Di
Hongkong,Sumual hanya menyampaikan satu pinta kepada Waraouw. Agar dia bersedia
menemui Soekarno yang tengah merundingkan pampasan perang (dan) tentu sambil plesiran malam disana.
Para Kolonel di Sumatera dan Sulawesi sebenarnya tidak hendak memisahkan diri,
mereka hanya menuntut reformasi. Agar presiden memenuhi permintaan mereka
supaya Bung Hatta dan Sultan HB IX ditunjuk sebagai formatur kabinet yang lebih
mewakili aspirasi daerah. Tuntutan yang dimanipulasi oleh AH Nasution sebagai
separatisme kepada Soekarno. Waraow adalah salah seorang Kolonel kesayangan
Soekarno. Dua kali dia menyelamatkan Soekarno ; pertama menyelamatkan nyawa
Soekarno dari berondongan serdadu Sekutu pada saat pesawat yang ditumpangi Soekarno
mendarat di Surabaya.

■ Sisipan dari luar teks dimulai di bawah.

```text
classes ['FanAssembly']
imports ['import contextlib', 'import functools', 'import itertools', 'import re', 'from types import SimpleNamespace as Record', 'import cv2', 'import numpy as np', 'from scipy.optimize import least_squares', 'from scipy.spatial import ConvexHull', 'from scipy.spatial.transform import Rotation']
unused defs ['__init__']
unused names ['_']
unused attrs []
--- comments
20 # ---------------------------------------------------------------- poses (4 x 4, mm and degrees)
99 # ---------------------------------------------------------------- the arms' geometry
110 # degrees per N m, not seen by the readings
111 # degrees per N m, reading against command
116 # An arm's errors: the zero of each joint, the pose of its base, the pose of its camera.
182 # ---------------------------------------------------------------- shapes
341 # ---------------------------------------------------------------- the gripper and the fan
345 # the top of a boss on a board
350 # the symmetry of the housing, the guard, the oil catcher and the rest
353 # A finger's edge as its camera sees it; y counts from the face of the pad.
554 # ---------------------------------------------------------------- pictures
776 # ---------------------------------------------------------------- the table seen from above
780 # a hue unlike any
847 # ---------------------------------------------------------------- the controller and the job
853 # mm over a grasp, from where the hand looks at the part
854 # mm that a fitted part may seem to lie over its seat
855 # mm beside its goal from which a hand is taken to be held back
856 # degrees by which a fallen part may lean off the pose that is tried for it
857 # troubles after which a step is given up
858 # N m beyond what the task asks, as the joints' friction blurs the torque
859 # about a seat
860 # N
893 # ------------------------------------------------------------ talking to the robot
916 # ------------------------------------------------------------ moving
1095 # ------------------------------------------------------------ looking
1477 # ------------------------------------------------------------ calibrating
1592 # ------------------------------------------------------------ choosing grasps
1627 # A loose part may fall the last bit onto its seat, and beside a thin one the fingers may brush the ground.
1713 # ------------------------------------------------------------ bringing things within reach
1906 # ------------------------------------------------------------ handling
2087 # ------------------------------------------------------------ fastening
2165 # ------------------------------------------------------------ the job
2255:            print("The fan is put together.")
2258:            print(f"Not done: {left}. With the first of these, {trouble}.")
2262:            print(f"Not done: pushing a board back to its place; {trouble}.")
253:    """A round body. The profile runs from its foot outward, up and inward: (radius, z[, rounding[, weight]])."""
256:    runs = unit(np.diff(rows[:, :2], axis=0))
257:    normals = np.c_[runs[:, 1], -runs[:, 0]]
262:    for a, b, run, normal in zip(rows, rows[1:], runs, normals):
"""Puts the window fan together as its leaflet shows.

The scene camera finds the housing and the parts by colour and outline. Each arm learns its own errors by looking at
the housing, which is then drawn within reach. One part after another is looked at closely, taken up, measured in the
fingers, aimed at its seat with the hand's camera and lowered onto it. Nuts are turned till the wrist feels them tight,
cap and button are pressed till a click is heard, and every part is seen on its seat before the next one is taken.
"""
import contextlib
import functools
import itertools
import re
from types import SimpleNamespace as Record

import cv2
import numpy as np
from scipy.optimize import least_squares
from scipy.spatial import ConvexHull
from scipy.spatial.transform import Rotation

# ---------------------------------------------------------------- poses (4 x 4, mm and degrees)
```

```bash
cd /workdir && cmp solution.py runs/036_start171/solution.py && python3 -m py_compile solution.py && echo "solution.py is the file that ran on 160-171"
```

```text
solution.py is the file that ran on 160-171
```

Dan kedua menyelamatkan kekuasaan Soekarno dari
rongrongan tentara dalam peristiwa 17 Oktober 1952 dengan mendepak Gatot
Soebroto dari TT VII. Warouw menyanggupi permintaan Sumual.
Bagi
Soekarno Jepang sudah seperti tempat peristirahatan di Puncak saja. Tidak
pernah dia menghabiskan waktu kurang dari dua minggu di tanah “saudara tua”
itu. Perundingan pampasan perang memang berlarut-larut tetapi tidak ada yang
lebih melarutkan Soekarno dan rombongan dibandingkan dunia malam Tokyo. Hotel
Imperial jadi pilihan penginapan rombongan yang senantiasa berjumlah besar.
Laporan-laporan dari Djuanda tentang kemelut di Sumatera dan Sulawesi tidak
mengurngkan niat Soekarno memperlama plesiran di Jepang. Bagi Soekarno, para
Kolonel yang gelisah itu tidak lebih dari anak-anaknya yang mencari-cari
perhatian sang “Bapak”. Tetapi begitu mendengar kabar tentang Sumual yang
memasuki Jepang menggunakan paspor Inggris dengan nama Herman Nicholas Sumual
berikut lima orang lainnya, Soekarno cemas. Bisikan mampir di telinganya,
Kolonel pembangkang itu tengah merencanakan plot pembunuhan terhadap Soekarno
di Jepang. Apalagi kemudian diketahui bahwa Sumual dan rombongannya menginap di
Hotel Nikatsu yang berada tidak jauh dari Hotel Imperial.